Andrew Gruel of Slapfish doesn't want diners to have just any tuna-fish sandwich; he wants to take the notion of a traditional one and “make it the apex of tuna sandwiches.” As we continue our interview in the future home of his and Jethro Naude's test kitchen, Gruel shares his passion for shellfish and how jazz factors into things.
Hardest lesson you've learned:
Hard work doesn't always pay off; efficient hard work does.
What would your last meal on Earth be?
Limitless eggs Benedicts made with poached quail eggs and petite English muffins — hundreds of them — with Hollandaise to drink.

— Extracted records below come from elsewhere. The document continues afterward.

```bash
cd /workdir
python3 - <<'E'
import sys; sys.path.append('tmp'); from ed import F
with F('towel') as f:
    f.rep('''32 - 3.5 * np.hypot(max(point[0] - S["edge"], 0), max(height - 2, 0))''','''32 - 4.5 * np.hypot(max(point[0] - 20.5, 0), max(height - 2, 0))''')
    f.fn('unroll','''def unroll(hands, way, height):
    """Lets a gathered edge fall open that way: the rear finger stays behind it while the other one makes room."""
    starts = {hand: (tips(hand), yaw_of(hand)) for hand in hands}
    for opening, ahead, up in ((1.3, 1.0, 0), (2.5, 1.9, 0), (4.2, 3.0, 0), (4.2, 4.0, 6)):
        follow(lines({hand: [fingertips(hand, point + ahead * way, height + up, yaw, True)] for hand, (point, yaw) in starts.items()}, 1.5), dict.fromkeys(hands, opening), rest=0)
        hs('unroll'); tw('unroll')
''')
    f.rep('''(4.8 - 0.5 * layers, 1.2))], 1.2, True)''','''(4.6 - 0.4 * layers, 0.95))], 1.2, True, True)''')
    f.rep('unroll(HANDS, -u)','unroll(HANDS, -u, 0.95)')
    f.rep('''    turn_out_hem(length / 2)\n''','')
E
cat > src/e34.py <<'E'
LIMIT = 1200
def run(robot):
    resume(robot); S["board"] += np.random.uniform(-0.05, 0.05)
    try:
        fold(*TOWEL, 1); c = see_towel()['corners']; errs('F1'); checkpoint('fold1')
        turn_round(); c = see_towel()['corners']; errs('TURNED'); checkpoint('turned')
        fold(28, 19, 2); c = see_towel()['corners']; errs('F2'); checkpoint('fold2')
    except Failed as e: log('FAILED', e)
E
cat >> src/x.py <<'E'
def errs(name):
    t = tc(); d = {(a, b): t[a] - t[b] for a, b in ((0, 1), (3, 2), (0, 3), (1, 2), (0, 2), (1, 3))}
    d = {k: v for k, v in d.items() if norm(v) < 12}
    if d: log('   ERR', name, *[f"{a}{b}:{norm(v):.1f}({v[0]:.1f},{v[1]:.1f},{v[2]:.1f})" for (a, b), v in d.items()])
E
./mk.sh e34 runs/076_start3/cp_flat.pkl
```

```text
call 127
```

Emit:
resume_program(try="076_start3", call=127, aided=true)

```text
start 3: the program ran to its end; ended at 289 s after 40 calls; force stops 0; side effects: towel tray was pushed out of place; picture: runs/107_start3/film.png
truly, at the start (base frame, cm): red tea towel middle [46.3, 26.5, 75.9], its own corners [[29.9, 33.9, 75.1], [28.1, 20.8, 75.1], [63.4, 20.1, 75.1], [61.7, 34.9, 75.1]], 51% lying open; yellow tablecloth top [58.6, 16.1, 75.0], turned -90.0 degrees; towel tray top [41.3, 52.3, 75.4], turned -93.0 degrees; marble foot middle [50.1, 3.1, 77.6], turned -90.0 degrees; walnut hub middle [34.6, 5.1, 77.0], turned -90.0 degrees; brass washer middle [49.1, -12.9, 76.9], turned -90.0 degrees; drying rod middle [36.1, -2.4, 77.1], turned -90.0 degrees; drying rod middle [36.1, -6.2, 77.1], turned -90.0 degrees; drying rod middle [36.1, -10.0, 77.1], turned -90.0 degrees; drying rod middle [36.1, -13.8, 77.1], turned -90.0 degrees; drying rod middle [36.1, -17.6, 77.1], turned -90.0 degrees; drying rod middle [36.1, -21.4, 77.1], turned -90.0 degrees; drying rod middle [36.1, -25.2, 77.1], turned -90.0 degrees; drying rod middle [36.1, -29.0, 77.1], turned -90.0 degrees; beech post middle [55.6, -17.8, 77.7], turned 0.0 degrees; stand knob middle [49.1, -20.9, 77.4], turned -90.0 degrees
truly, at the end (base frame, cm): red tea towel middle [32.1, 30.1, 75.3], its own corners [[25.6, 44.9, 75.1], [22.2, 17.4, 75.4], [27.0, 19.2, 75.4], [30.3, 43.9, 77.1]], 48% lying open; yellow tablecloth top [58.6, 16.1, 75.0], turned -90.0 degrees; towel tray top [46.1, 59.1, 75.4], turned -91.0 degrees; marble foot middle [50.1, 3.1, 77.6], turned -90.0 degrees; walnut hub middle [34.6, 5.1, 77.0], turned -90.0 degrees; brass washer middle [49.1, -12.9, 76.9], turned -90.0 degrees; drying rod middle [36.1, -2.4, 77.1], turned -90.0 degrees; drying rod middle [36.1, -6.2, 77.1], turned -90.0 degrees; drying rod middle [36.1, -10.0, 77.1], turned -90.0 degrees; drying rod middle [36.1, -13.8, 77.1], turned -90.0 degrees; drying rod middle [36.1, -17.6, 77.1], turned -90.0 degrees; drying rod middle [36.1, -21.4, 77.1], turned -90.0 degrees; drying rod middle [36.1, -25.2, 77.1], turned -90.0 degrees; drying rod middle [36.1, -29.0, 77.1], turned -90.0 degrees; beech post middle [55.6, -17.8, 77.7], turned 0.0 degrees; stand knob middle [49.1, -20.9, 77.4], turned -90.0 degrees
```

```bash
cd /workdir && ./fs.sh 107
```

Who's your hero, culinary or otherwise?
Both of my parents are pretty amazing people, and neither knows how to cook, therefore making them my culinary heroes as well. Without them, I wouldn't have ended up in the kitchen.
Tell us about your food-service-industry background.
I have worked in large hotels and small restaurants for 14 years, more recently in the world of seafood. I have degrees in food marketing and culinary arts. I love every aspect of the hospitality industry, from marketing to washing dishes and now driving large trucks with stoves in them.
Why call yourselves Slapfish? Do folks get confused?
I love onomatopoeia. “Fish so fresh you can slap it!” The sizzle in the pan.
What are the challenges to specializing in seafood — i.e., refrigeration, etc. — on a food truck?
The challenge isn't keeping it fresh, as we receive it daily, but instead convincing people it is fresh. Selling seafood on a food truck mistakenly conjures up images of food sold out of a Cadillac. We're also a wholesale importer.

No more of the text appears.